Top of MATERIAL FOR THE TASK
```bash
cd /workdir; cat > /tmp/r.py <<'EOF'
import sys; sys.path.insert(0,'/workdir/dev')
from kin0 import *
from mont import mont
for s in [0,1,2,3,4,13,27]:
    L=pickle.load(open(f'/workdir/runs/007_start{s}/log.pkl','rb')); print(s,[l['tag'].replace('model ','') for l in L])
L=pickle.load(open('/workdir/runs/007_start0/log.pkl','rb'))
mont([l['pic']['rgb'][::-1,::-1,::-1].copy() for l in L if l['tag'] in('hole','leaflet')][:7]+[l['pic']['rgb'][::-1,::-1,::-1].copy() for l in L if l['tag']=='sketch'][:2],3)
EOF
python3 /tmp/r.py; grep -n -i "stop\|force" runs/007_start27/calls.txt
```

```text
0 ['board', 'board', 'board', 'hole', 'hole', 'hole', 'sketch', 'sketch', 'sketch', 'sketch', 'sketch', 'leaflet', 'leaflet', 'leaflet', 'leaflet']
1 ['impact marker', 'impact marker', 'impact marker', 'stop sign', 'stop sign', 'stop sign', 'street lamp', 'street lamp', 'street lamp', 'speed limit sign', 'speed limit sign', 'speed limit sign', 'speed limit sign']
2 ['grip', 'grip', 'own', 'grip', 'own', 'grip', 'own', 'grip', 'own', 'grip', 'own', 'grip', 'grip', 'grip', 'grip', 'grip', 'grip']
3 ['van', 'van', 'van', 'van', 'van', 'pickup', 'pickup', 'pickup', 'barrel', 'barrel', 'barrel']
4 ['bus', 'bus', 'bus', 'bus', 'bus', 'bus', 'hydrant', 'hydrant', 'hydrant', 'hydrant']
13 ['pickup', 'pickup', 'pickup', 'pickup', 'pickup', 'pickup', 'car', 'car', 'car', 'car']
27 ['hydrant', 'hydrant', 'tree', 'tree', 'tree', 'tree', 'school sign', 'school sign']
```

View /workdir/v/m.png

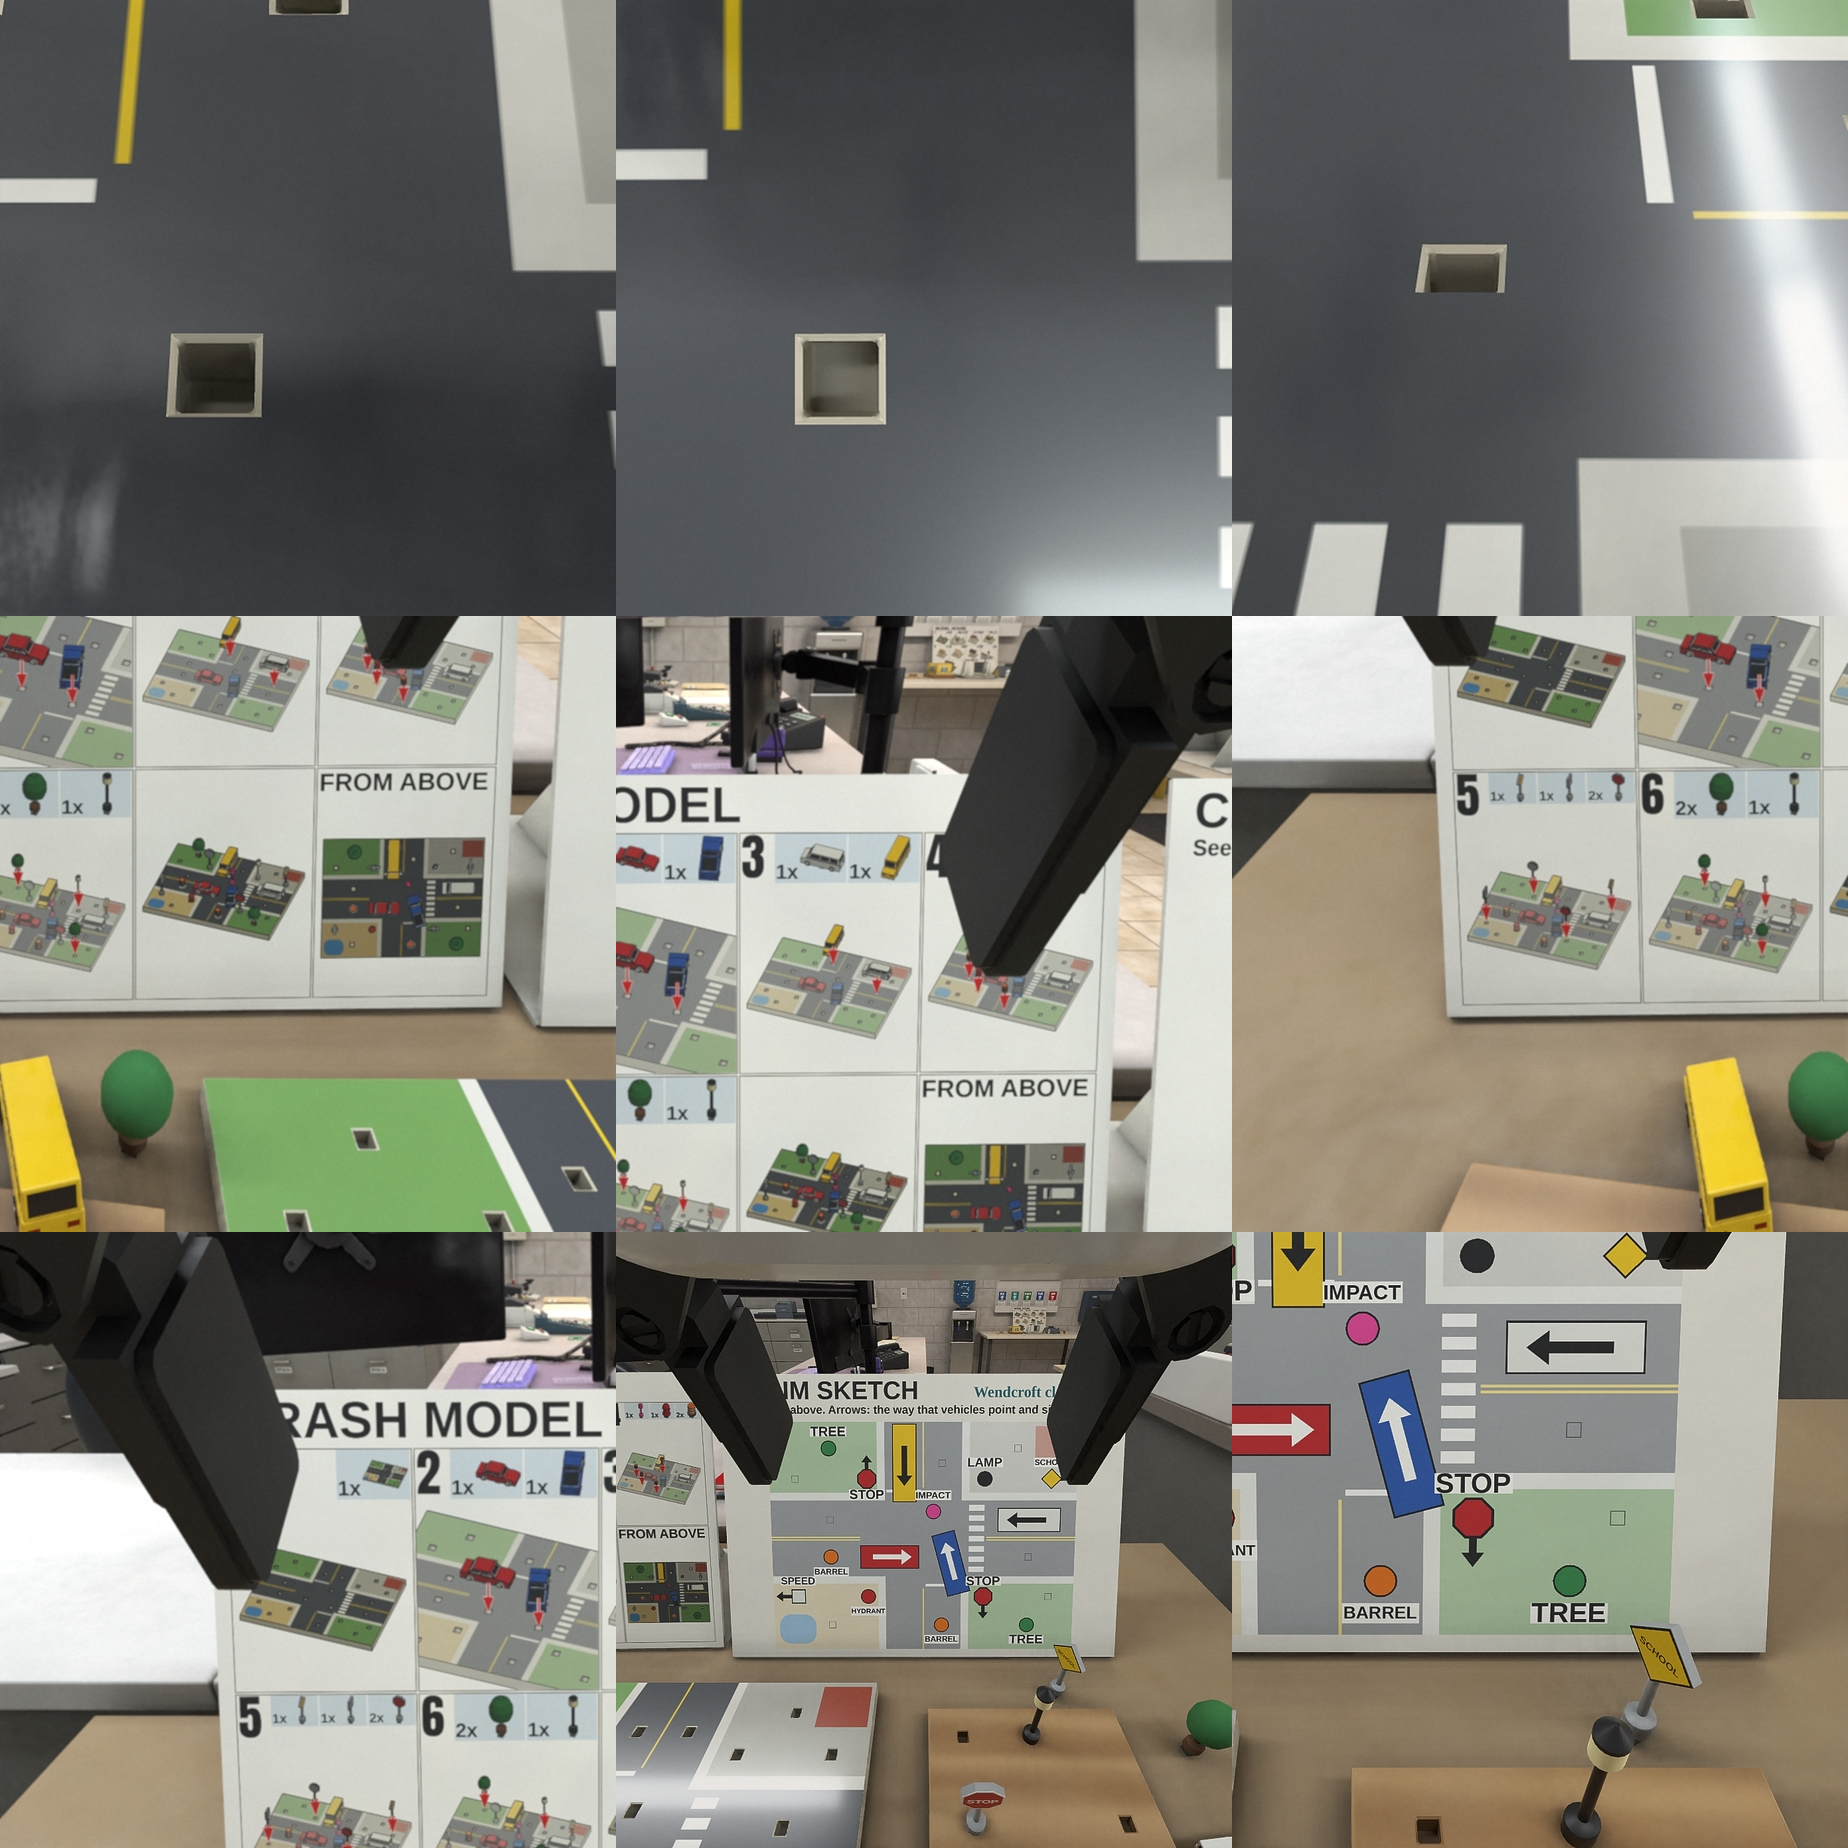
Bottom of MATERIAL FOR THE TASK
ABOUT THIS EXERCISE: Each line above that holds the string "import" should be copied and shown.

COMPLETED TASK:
import sys; sys.path.insert(0,'/workdir/dev')
from kin0 import *
from mont import mont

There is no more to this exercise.